もちろん短時間で意識を回復するようなことはほとんどなく、意識が戻らないまま亡くなることもあります。

感覚的には、患者さんが倒れたことに周囲の人が気づき、びっくりして駆け寄って介抱を始め、呼びかけに応答しないことが確認できたぐらいの時間で、失神ではないと考えて良いでしょう。

もちろんすぐに救急車を呼び、嘔吐していた場合には顔を横に向けてのどに詰まらせないような救急対応を行ってください。絶対に起こしてはいけません。仮に心配のない失神であっても起こすと回復が遅れます。

てんかん発作ではある程度の時間で意識が回復する

てんかんは脳の中の電気信号の伝導トラブルですので、発作の重さにもよりますが、ある程度の時間で意識を取り戻します。てんかんが失神ともっとも異なるのは痙攣や身体の硬直が伴うことです。

発作の程度によっては救急車を呼ぶ必要がない場合もありますが、周囲の人が対応に困る場合は救急車を呼んで下さい。そしてその前に倒れた人の周りから火の気や鋭利なもの、ぶつかったり倒れたりすると危険なものをどけましょう。

もし可能なら、ネクタイや装飾品類、眼鏡などは外してあげて下さい。さらに可能であれば、下あごと頭に手を当てて、下あごをしっかり上に押し上げた姿勢をキープして救急車が来るのを待ちましょう。

糖尿病性昏睡は危険な意識障害

糖尿病で意識を失うのには2つのパターンがあります。1つは急激に血糖値が上がりすぎて昏睡状態に陥る糖尿病性昏睡です。これは絶対的なインスリン不足などによって急激に血糖値が高度に上昇したときに起こります。

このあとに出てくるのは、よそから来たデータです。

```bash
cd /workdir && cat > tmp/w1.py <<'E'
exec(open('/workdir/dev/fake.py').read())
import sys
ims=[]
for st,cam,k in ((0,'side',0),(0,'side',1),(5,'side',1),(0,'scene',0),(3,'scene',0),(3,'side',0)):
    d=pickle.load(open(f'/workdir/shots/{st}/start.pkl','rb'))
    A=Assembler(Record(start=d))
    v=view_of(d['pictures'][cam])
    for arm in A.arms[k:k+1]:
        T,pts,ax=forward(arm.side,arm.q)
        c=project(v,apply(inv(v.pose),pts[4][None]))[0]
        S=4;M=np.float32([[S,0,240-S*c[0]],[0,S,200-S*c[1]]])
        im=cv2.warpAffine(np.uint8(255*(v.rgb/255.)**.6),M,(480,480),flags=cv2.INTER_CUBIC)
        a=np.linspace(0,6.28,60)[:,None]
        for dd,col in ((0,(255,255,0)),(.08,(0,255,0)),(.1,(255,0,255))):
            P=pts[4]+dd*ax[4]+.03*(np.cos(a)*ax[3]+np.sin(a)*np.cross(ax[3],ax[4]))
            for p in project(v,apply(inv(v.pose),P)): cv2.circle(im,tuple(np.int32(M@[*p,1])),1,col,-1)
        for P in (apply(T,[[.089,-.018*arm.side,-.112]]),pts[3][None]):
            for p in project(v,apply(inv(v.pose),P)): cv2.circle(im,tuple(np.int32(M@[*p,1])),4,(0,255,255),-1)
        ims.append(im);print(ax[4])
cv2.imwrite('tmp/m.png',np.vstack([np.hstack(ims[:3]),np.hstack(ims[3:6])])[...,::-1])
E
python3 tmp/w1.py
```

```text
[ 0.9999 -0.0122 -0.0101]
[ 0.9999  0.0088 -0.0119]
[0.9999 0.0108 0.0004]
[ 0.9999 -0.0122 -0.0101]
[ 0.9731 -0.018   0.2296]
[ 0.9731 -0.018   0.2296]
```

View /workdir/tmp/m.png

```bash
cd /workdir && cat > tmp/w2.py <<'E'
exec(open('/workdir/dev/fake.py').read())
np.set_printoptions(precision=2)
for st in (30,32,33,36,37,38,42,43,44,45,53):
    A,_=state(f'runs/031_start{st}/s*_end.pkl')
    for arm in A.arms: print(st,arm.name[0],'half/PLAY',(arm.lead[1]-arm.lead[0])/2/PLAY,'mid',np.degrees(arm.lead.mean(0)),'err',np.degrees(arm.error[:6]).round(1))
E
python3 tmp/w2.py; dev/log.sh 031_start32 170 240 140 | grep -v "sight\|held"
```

もう一つは急性低血糖です。お薬や食事療法のコントロールが悪く、必要以上に血糖値が下がり過ぎた場合に起こります。

いずれも生命にかかわりかねない状態ですが、糖尿病を患っていれば必ずこうしたことについての指導は受けているはずですので、普段から生活や治療に充分留意しておきましょう。

昏睡と言うのは意識障害の中でも最も重い症状なのです。

いずれにせよ意識を失うというのはただ事ではありません。放置せずにしっかり原因を見極め、正しい対処を行うことを心掛けて下さい。